British planners in London were attracted to the Naples concept, and the expanded it into an assault on the Italian west coast with the object of capturing Rome as well as Naples. They recognized and admitted the disadvantages of such an operation, but saw the advantages as overriding. Seizure of Naples would be a serious blow to the Axis, and capture of Rome would be decisive for Italy. Compelled in all likelihood by an Allied landing on the west coast to extricate their forces from Sicily and the toe of Italy, the Germans would find it difficult to withdraw if the Allies held Naples and Rome.

In line with their expanded view, which they code-named AVALANCHE, the British planners suggested three general areas where Allied forces might go ashore: Rome south to Terracina; the Gulfs of Gaeta, Naples, and Salerno; and the Gulfs of Eufemia and Gioia. The first, the Rome area, was the most attractive, but an invasion there would be very much a gamble. No land-based air support of the assault forces would be possible. Should the operation fail to take Italy out of the war, the Allies would probably have to withdraw.
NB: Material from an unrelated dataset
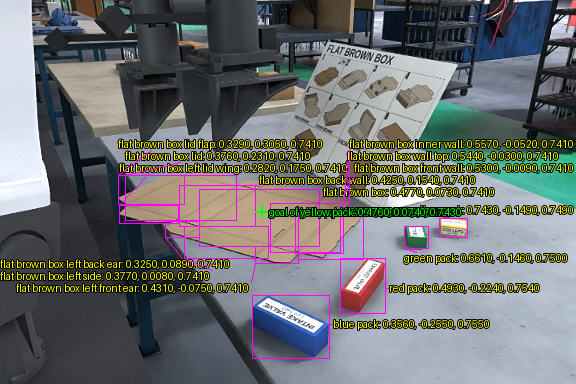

In the second, the Naples area, a direct seaborn assault on Naples itself would be impossible because of strong defenses--at least fifty dual-purpose guns, with batteries of the flanking islands of Ischia and Capri. But landings were conceivable north of Naples at Gaeta and south at Salerno. Gaeta gave good access to Naples but was just outside the effective range of fighter aircraft. Salerno, barely within range of single-engine fighter planes, was separated from Naples by rugged terrain. Landings in the third area, the Gulf of Eufemia or the Gulf of Gioia, just above the toe, would pinch off German force in Calabria, but Allied troops subsequently advancing to Naples would have to cross very difficult ground. At the same time, a landing on the beaches of Eufemia or Gioia would offer little advantage over an assault on Reggio and San Giovanni and on nearby Crotone for which the headquarters of the British 10 and 5 Corps were then planning. But if the German Air Force could operate effectively from bases in southern Italy, an Allied invasion anywhere north of Gioia would be in jeopardy.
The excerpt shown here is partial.